PROPOSAL 1: ELECTION OF DIRECTORS

     Each Fund’s Board of Directors is divided into three classes with the term of office of one class expiring each year. It is proposed that stockholders of each Fund consider the election of the individuals listed below (the “Nominees”) as Directors of the indicated class of such Fund, to serve for three-year terms and until their respective successors are duly elected and qualified. With respect to DSMB, Messrs. Gordon J. Davis and Ehud Houminer and Ms. Robin A. Melvin are nominated to be elected as Class II Directors to serve for a three-year term. With respect to DSM, Messrs. Joseph S. DiMartino, William Hodding Carter III and Richard C. Leone and Ms. Joni Evans are nominated to be elected as Class I Directors to serve for a three-year term. Messrs. DiMartino, Carter and Leone and Ms. Evans also are continuing Class I Directors of DSMB and Messrs. Davis and Houminer and Ms. Melvin also are continuing Class II Directors of DSM. Each Nominee also currently serves as a Director of the Fund for which his or her election is proposed. Each Nominee was nominated by the respective Fund’s nominating committee and has consented to being named in this proxy statement and has agreed to continue to serve as a Director of the indicated Fund if elected. Biographical information about each Nominee is set forth below.

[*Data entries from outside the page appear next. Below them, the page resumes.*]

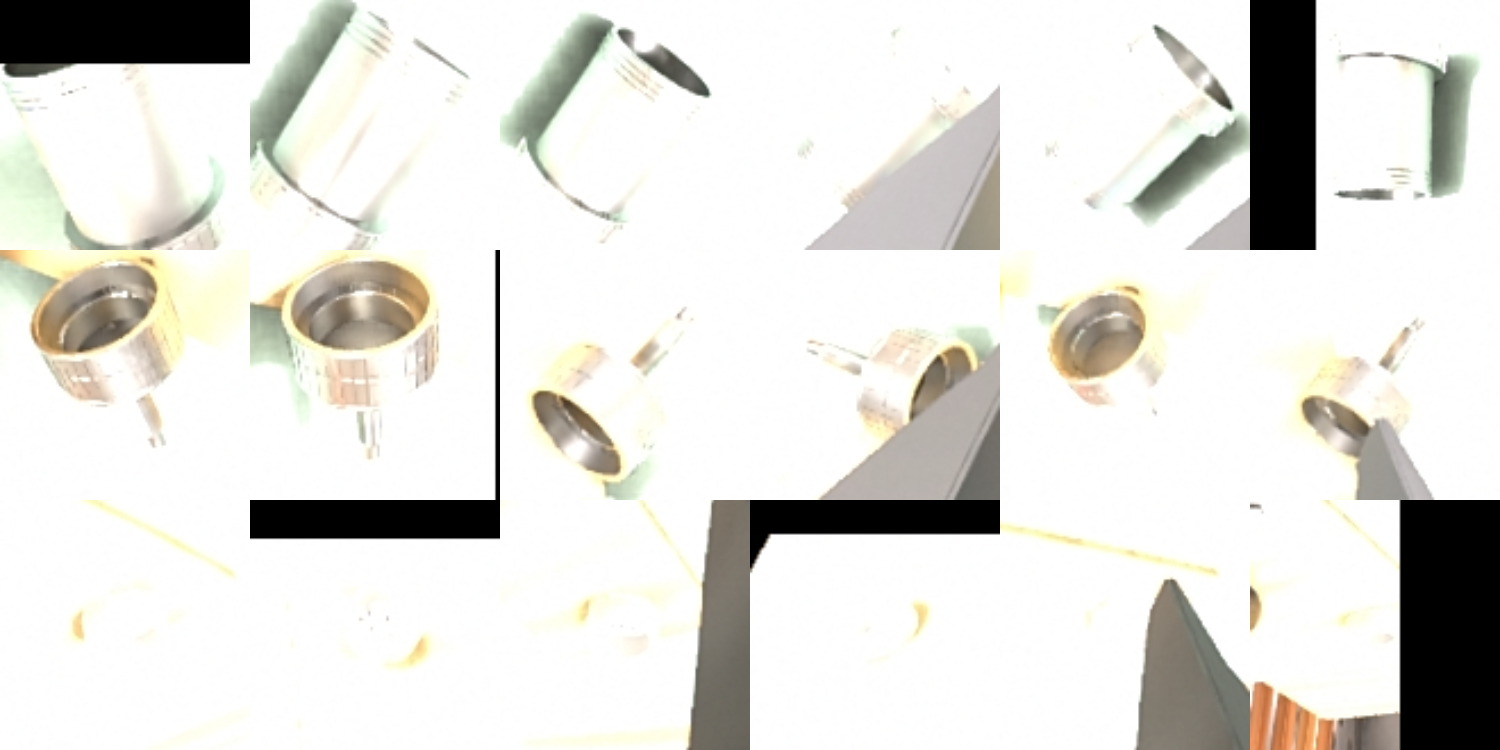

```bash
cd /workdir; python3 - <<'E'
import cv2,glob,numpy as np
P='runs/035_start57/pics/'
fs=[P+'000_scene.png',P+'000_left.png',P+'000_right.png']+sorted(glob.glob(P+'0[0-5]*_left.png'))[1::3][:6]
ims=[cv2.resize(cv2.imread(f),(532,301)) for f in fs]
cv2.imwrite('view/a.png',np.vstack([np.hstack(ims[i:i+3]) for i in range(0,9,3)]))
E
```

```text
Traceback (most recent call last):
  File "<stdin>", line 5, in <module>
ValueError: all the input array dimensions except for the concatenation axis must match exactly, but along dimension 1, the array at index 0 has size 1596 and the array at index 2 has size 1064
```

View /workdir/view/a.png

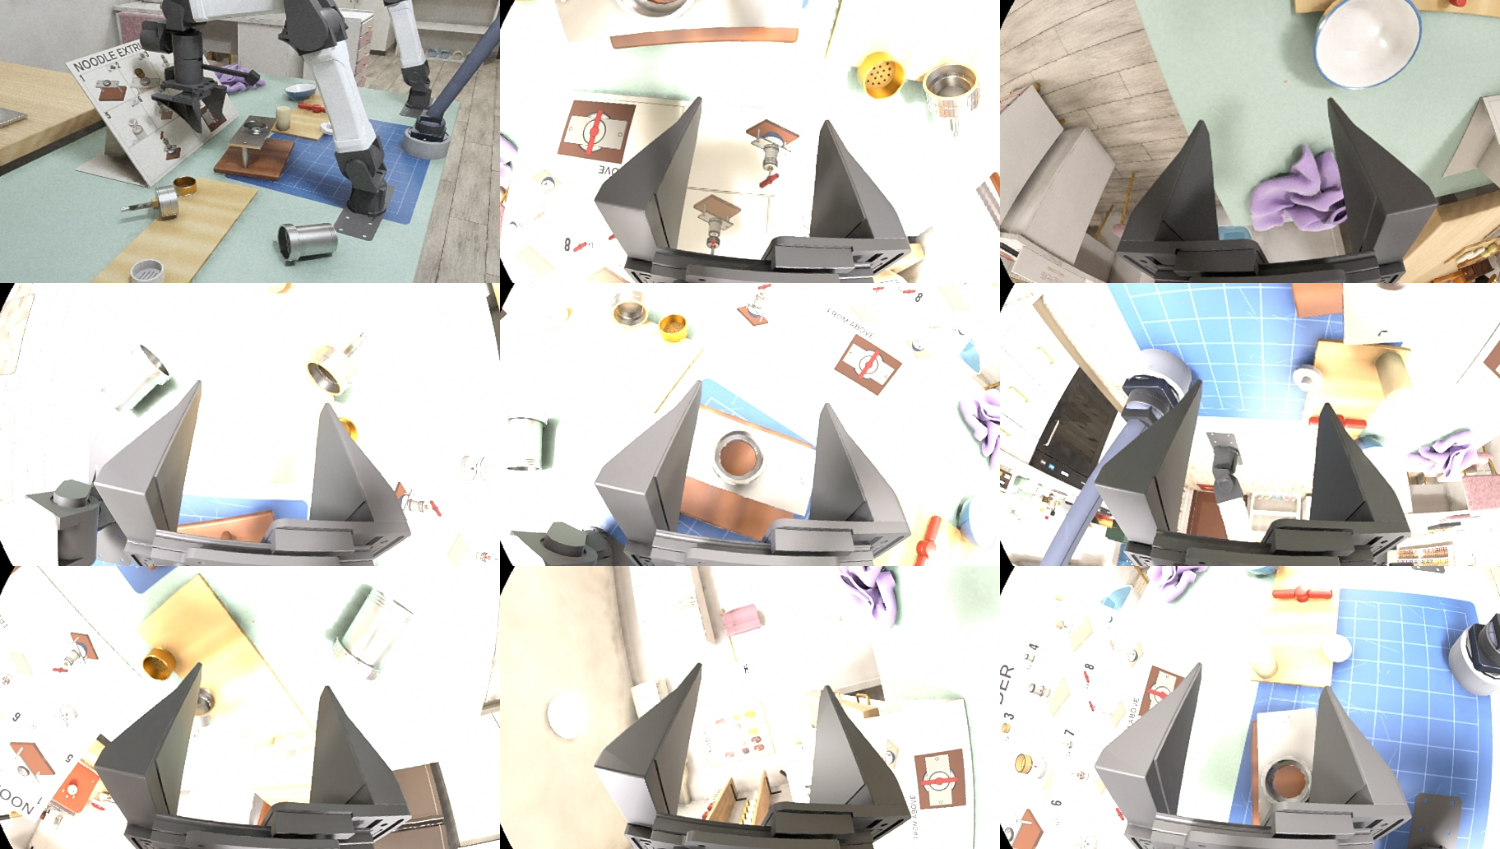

Biographical information about each Fund’s Directors not standing for election at the meeting (the “Continuing Directors”), information on each Nominee’s and Continuing Director’s ownership of Fund shares and other relevant information is set forth on Exhibit A. Unless otherwise indicated, information set forth herein applies to both Funds.

     Under the terms of each Fund’s Charter, holders of the APS voting as a single class are entitled, to the exclusion of holders of the Common Stock, to elect two Directors. Ms. Melvin was elected in 2008 as a Class II Director for APS holders of DSM to serve for a three year term. She currently is a nominee for election by holders of DSMB’s APS as a Class II Director. The other Director designated for holders of APS, Mr. John Zuccotti, was elected as a Class III Director for APS holders of DSMB in 2008 to serve for a three year term and as a Class III Director for APS holders of DSM last year to serve for a three year term.

     Voting with regard to the election of Directors will be as follows: for DSMB, holders of Common Stock and APS will vote together as a single class with respect to the election of Class II Directors Messrs. Davis and Houminer; for DSM, holders of Common Stock and APS will vote together as a single class with respect to the election of Class I Directors Messrs. DiMartino, Carter and Leone and Ms. Evans; and for DSMB, APS holders of the Fund will vote separately, to the exclusion of holders of the Common Stock, with respect to the election of Ms. Melvin as a Class II Director.

     The persons named as proxies on the accompanying proxy card(s) intend to vote each such proxy for the election of the Nominees, unless stockholders specifically indicate on their proxies the desire to withhold authority to vote for elections to office. It is not contemplated that any Nominee will be unable to serve as a Director for any reason, but if that should occur prior to the meeting, the proxyholders reserve the right to substitute another person or persons of their choice as nominee or nominees.

     None of the Nominees or Continuing Directors are “interested persons” of either Fund, as defined in the Investment Company Act of 1940, as amended (the “1940 Act”). The following tables present information about the Nominees including their principal occupations and other board memberships and affiliations. The address of each Nominee is 200 Park Avenue, New York, New York 10166.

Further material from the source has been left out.